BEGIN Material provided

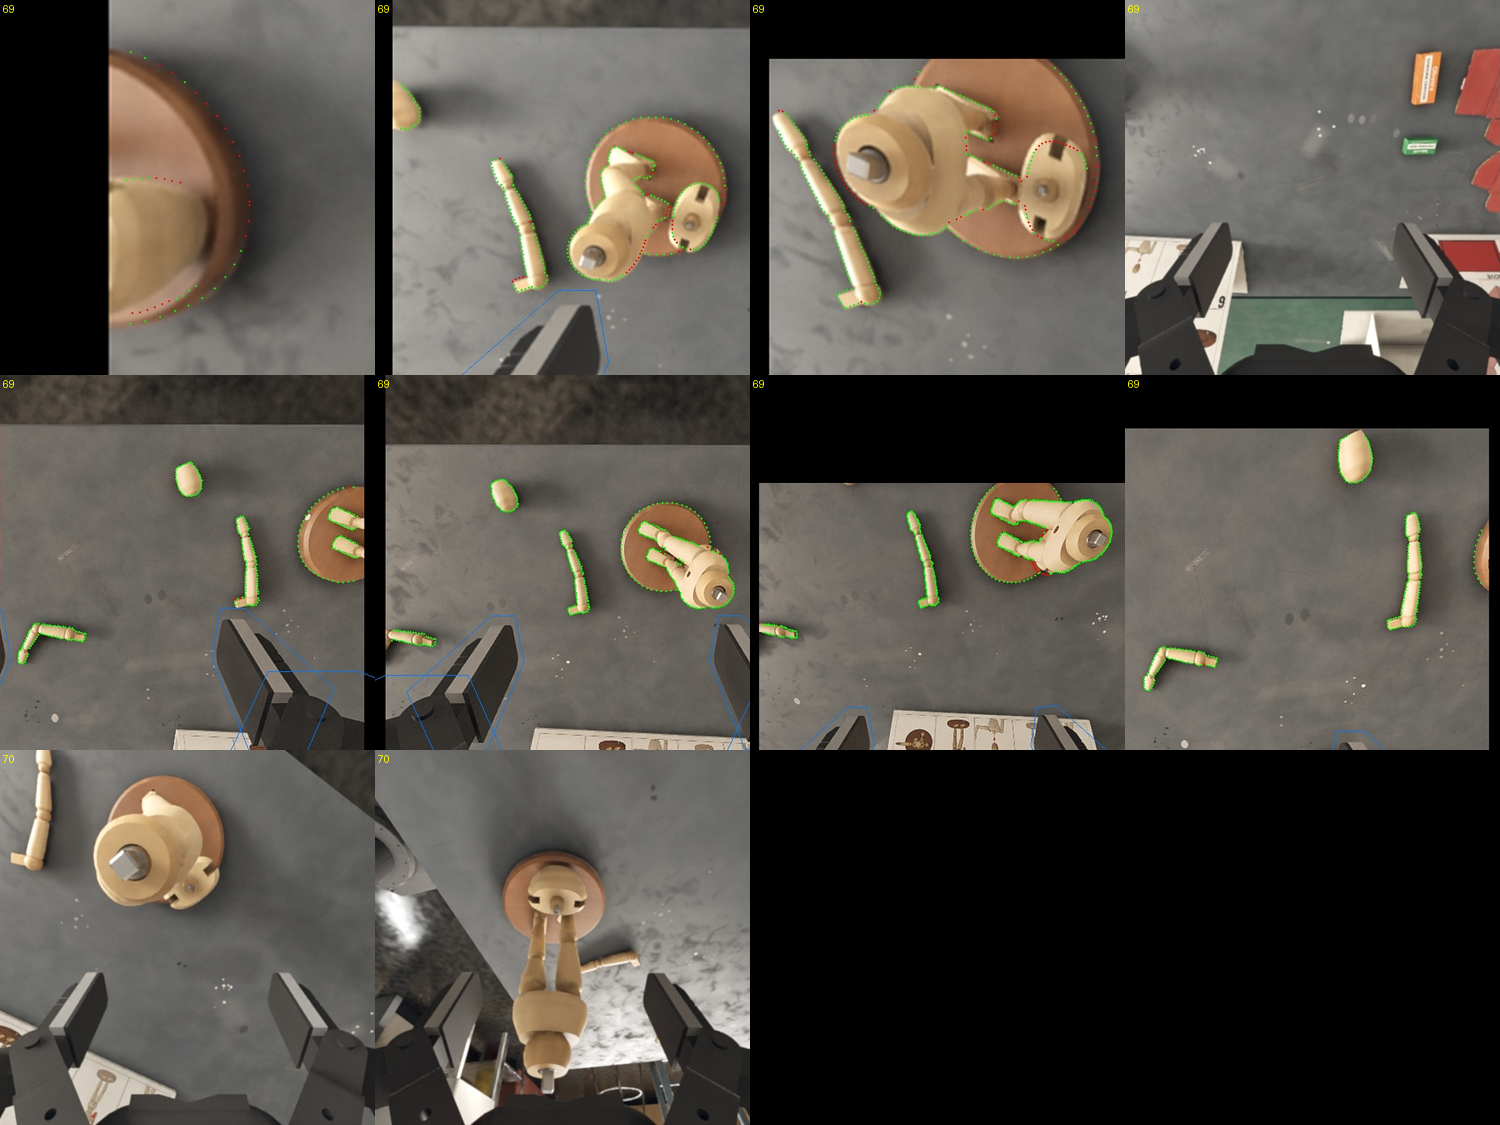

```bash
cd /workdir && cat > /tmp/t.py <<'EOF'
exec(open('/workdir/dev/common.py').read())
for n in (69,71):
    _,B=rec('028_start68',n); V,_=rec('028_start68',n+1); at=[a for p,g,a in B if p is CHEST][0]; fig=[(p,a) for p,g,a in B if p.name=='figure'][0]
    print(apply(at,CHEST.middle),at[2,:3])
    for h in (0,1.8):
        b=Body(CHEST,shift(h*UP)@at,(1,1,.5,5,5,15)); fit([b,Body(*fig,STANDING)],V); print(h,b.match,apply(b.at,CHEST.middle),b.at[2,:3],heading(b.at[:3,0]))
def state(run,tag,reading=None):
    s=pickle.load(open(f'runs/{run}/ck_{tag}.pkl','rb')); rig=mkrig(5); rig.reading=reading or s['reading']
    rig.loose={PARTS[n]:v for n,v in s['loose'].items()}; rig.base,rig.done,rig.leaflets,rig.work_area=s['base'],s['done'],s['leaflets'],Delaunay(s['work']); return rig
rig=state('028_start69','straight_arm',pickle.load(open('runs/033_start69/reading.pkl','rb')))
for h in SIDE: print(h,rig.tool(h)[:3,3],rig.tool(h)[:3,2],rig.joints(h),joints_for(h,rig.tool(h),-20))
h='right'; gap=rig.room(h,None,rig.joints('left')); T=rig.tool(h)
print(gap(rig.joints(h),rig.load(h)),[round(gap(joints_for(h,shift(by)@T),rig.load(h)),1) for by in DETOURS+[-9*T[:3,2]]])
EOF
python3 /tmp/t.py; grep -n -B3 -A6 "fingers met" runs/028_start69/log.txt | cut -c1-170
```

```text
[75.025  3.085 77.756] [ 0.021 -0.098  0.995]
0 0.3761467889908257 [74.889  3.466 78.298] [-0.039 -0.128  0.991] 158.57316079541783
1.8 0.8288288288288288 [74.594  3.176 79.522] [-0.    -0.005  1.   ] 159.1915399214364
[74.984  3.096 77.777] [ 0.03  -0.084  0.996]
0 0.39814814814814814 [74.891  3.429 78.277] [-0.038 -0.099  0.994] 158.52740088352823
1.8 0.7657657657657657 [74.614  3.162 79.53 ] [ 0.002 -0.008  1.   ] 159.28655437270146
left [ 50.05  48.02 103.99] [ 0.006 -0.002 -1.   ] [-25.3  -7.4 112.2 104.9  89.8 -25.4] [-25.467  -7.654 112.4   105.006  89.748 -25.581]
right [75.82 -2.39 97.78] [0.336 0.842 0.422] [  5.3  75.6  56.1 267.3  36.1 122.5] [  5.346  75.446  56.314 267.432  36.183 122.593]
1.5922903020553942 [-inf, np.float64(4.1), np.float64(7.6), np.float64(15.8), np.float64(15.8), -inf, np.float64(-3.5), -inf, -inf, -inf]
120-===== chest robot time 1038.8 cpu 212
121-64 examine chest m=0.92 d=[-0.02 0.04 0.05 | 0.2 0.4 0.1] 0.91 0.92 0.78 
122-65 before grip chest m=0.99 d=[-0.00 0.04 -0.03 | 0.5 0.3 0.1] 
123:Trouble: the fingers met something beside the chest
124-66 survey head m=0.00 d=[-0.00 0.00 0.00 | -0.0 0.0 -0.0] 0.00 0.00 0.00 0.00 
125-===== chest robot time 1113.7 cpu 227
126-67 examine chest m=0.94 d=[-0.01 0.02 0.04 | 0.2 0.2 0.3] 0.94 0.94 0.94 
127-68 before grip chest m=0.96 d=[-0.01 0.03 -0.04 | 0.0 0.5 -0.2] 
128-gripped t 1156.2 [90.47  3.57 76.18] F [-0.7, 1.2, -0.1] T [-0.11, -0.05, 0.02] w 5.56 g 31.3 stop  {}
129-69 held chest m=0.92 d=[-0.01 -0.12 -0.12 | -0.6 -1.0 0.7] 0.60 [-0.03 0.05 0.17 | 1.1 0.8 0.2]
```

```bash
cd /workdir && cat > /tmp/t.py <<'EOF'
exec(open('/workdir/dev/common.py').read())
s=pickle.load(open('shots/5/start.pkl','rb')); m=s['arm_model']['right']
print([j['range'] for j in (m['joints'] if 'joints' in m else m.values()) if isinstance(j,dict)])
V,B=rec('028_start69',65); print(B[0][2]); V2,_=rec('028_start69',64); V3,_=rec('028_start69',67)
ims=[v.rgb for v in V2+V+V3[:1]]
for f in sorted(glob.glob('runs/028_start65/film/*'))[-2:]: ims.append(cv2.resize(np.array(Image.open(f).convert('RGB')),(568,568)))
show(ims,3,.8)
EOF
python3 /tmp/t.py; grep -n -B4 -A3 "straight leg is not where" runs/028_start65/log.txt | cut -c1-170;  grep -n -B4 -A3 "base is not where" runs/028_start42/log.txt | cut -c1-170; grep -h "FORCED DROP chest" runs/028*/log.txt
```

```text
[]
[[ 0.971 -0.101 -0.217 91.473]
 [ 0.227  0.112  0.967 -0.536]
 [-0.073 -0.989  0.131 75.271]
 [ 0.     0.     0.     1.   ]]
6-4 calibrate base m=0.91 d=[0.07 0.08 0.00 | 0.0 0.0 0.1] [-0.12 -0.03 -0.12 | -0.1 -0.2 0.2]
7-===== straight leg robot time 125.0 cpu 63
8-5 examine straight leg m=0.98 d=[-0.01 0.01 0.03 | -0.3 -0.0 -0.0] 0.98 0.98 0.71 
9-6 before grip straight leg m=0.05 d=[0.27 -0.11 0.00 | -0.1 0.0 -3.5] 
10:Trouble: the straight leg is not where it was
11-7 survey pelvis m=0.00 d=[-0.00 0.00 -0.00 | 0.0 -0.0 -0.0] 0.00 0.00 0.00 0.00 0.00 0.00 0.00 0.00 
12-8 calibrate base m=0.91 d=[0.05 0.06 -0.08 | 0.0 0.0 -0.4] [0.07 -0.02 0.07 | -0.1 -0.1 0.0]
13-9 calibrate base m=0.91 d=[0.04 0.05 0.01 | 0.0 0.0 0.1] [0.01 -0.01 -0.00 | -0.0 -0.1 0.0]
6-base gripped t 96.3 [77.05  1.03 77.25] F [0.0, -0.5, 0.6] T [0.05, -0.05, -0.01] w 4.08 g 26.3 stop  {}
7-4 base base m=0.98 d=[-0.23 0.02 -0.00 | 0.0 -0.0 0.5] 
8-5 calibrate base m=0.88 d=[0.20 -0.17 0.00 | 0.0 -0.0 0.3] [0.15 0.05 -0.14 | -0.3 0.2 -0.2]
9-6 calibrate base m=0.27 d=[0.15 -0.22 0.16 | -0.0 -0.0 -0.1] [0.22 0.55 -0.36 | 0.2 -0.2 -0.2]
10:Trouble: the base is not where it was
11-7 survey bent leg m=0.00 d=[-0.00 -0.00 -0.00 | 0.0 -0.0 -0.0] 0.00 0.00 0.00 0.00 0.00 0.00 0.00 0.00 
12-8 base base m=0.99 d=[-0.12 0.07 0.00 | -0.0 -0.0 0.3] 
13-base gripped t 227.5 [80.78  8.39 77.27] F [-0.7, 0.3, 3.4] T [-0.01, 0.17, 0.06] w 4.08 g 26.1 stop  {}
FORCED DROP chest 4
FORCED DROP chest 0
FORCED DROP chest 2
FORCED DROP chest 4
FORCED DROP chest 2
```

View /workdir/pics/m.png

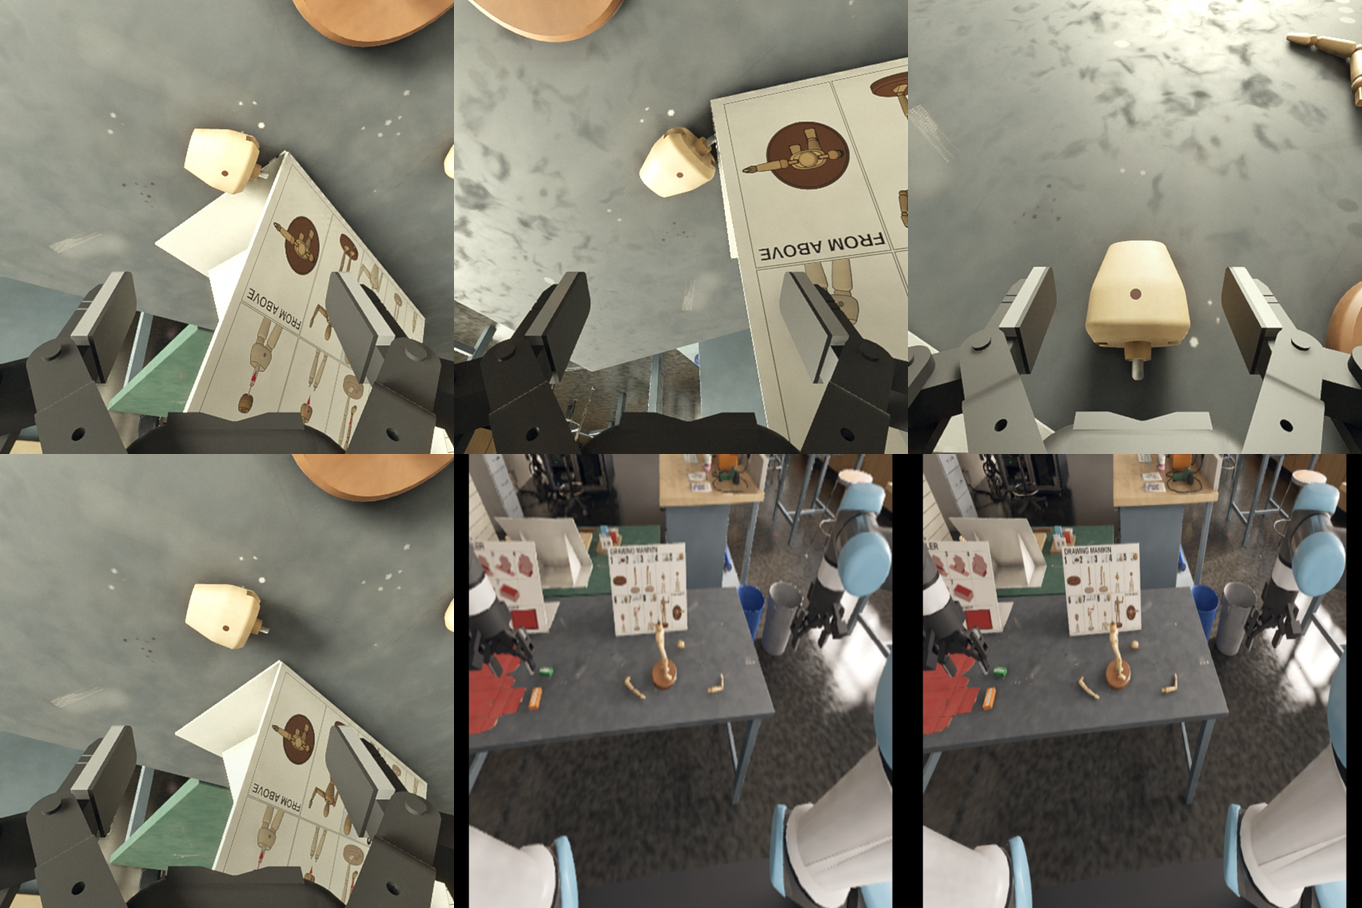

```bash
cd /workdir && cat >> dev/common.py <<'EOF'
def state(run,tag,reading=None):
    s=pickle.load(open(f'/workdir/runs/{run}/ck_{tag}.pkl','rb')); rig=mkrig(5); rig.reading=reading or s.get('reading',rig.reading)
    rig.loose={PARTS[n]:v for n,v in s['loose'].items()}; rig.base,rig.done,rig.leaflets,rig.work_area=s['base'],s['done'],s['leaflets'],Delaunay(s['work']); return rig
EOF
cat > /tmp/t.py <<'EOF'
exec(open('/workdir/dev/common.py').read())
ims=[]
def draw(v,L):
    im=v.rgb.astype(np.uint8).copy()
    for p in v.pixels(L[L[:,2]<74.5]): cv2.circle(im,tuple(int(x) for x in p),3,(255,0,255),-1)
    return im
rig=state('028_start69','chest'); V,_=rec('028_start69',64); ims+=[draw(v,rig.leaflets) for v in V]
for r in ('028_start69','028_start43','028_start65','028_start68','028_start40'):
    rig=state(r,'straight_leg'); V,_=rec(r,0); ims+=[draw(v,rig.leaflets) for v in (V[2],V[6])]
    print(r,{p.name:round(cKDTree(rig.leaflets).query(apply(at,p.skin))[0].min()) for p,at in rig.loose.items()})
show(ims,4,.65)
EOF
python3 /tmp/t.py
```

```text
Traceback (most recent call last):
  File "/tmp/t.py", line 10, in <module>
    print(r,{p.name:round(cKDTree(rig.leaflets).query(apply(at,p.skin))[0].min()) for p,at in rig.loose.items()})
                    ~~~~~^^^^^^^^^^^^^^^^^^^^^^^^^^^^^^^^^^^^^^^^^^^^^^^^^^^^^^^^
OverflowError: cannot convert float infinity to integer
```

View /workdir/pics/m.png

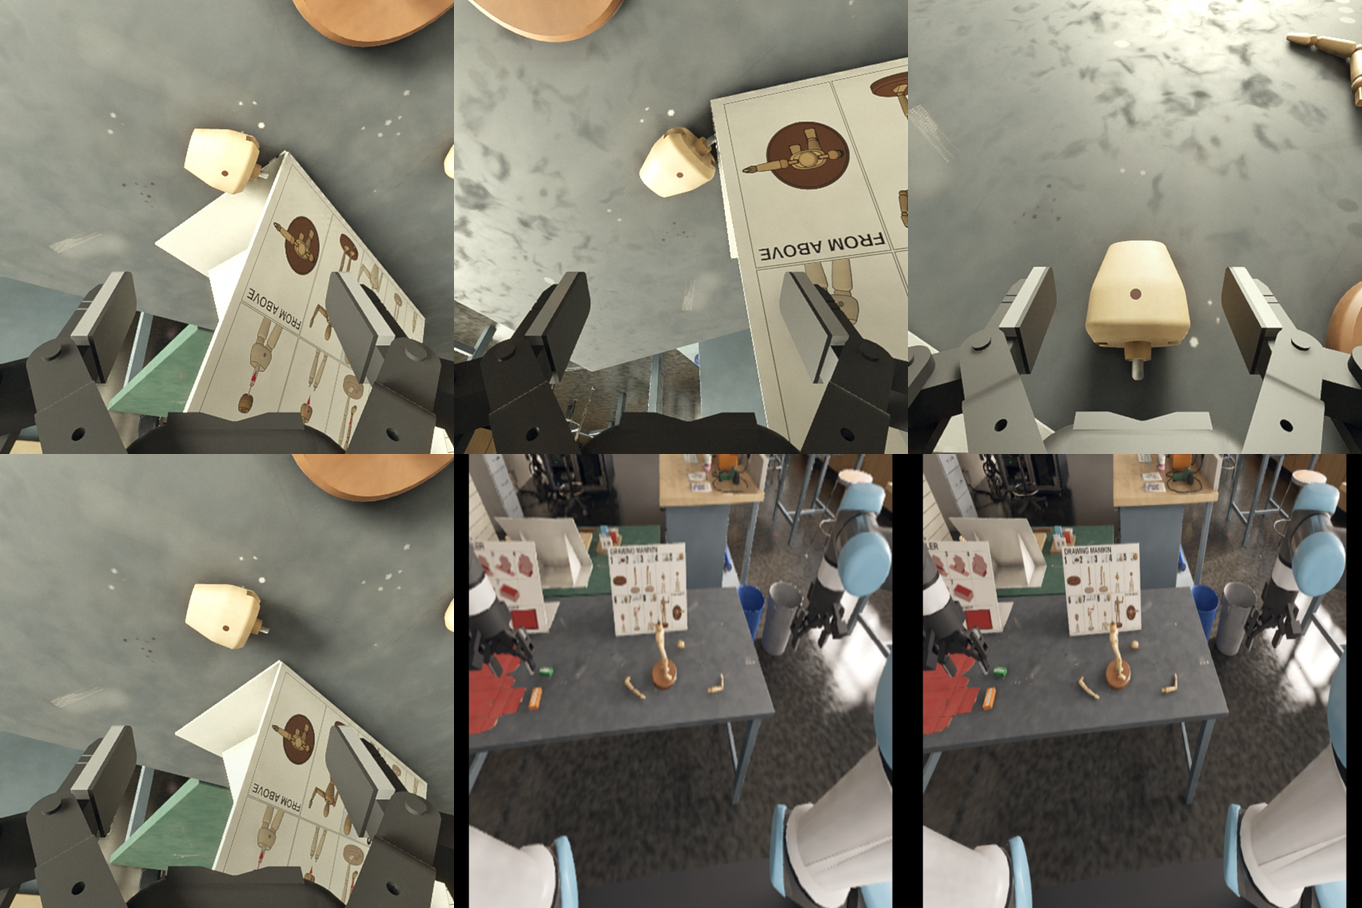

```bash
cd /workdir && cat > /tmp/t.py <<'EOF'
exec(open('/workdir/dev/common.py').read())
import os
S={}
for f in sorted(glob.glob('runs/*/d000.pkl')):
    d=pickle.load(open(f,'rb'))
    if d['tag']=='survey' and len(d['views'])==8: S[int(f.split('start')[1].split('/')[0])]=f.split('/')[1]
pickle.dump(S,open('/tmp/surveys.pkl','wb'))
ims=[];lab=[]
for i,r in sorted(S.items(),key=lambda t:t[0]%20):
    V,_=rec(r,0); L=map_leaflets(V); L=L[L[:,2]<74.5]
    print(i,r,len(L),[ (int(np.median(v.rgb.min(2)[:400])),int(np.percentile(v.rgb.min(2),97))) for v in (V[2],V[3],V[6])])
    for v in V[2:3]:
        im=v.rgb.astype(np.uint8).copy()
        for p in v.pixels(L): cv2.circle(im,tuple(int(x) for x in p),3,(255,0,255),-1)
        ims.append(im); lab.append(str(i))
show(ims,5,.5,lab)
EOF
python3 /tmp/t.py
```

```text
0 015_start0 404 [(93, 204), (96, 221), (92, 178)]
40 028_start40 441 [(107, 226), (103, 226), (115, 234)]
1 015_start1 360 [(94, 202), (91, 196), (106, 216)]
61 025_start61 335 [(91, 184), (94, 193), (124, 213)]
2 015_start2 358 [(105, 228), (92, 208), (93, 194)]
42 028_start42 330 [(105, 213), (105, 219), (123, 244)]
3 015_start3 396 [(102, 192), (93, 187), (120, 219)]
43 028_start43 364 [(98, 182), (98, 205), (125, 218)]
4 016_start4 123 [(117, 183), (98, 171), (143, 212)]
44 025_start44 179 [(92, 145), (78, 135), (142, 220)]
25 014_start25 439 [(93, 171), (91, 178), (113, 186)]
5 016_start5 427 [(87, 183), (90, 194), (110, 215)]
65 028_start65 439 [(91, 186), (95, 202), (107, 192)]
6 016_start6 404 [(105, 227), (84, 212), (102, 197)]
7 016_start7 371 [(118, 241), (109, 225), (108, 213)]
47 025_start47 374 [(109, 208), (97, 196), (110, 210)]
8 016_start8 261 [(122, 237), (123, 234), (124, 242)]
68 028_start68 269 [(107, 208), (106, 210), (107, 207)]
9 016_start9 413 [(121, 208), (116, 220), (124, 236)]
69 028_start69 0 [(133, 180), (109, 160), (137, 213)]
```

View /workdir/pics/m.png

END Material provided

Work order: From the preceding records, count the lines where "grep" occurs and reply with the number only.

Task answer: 2